In patients who achieved a Hb response, mitapivat also reduced sickle cell pain crises (SCPC), hospitalisations and fatigue.
“These data highlight that mitapivat, through its oral administration and novel mechanism for improving haemolytic anaemia, can be an effective, convenient, and disease-modifying treatment for patients with sickle cell disease,” wrote the authors, led by Dr Biree Andemariam of the University of Connecticut, CT, USA, in the conference abstract.
In the international Phase 3 trial, sickle cell disease patients (median 25 years, 58% female) were randomised to receive 100mg mitapivat (n=138) or placebo (n=69) twice daily.
In the mitapivat group, 41% of patients achieved a Hb response (≥1.0 g/dL increase in average Hb concentration from week 24 through week 52, compared with baseline), compared with 3% of patients given placebo.
Among patients who achieved a Hb response, the mean increase from baseline in Weeks 24–52 was 1.64 g/dL.

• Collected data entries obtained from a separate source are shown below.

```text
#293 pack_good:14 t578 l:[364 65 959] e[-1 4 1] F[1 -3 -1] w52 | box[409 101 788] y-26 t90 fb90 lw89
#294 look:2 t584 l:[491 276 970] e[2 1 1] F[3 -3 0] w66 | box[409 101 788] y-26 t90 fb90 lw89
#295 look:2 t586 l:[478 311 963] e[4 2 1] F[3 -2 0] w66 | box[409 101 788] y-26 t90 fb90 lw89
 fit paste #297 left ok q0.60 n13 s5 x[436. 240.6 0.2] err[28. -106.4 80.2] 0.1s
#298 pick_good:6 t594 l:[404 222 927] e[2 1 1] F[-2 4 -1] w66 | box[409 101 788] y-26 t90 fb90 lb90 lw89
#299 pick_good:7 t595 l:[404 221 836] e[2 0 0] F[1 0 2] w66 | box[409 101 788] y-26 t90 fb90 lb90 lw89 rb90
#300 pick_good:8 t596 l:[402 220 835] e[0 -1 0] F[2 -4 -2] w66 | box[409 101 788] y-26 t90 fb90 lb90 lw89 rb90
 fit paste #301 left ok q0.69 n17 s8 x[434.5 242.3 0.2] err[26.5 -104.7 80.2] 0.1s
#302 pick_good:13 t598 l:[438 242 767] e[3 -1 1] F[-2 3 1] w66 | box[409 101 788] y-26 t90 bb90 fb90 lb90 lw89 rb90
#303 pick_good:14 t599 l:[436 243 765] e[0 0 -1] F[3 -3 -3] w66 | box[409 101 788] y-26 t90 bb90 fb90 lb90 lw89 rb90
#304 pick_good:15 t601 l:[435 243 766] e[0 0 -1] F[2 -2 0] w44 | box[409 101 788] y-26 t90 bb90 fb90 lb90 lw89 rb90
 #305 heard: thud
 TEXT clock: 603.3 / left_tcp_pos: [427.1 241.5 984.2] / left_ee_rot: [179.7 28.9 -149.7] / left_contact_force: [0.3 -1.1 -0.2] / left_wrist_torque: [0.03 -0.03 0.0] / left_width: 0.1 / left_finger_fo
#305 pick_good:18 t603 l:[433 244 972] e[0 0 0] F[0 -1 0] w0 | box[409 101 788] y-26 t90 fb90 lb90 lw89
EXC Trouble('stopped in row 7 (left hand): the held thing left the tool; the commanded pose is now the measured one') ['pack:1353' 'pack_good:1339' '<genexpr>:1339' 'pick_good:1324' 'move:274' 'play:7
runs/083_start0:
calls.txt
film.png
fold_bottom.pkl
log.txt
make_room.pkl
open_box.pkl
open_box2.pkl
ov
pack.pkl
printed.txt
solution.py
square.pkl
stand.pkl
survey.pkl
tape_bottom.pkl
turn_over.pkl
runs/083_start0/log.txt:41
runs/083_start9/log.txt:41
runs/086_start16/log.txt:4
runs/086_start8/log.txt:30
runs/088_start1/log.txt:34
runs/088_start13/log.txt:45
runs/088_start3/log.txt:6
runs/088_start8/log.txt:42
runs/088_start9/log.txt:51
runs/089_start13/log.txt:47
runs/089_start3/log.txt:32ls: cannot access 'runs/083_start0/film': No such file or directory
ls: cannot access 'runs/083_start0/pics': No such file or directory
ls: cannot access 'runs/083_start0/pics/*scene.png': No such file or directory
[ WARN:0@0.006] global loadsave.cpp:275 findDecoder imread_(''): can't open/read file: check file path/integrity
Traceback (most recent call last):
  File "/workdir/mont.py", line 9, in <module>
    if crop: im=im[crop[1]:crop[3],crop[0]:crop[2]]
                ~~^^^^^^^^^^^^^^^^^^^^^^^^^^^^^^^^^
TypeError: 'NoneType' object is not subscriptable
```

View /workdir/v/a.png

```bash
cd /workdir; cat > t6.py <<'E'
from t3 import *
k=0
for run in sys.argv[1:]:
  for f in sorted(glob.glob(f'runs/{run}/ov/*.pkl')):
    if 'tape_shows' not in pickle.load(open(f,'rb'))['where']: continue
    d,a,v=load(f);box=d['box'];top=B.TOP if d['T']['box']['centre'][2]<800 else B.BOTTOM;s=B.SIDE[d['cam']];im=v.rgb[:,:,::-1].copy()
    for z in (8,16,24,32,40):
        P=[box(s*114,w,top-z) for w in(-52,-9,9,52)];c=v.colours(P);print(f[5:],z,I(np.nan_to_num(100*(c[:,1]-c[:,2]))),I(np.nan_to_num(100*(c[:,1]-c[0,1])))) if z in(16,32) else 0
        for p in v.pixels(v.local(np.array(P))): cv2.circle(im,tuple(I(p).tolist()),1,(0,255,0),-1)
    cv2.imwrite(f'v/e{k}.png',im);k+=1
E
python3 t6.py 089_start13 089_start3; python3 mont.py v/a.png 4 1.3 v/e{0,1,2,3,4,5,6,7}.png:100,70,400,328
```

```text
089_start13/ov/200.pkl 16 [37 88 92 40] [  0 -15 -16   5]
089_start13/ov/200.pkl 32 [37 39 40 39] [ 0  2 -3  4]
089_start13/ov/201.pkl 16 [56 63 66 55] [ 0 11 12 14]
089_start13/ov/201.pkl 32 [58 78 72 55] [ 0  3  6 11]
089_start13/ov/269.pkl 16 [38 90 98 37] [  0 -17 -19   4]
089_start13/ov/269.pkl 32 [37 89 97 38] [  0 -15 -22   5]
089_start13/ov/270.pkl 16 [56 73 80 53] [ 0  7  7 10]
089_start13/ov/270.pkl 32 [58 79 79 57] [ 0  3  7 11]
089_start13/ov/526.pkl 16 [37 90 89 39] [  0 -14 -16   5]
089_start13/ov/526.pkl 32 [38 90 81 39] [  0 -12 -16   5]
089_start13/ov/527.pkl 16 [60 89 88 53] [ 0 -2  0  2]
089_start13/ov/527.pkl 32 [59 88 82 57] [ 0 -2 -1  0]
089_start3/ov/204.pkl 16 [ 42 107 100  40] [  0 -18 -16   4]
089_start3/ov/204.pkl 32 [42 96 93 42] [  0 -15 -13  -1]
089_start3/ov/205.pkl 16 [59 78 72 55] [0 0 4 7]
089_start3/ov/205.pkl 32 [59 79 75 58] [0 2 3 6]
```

The annualised rate of SCPC was lower with mitapivat compared to placebo (2.62 vs 3.05, p=0.1213), but the difference did not reach statistical significance.
Serious AEs occurred in 20% and 29% of patients given mitapivat and placebo, respectively, with one event (0.7%) deemed to be related to mitapivat and none deemed placebo-related.
The rate of AEs leading to discontinuation was also low in both groups, at 4% and 3% with mitapivat and placebo, respectively.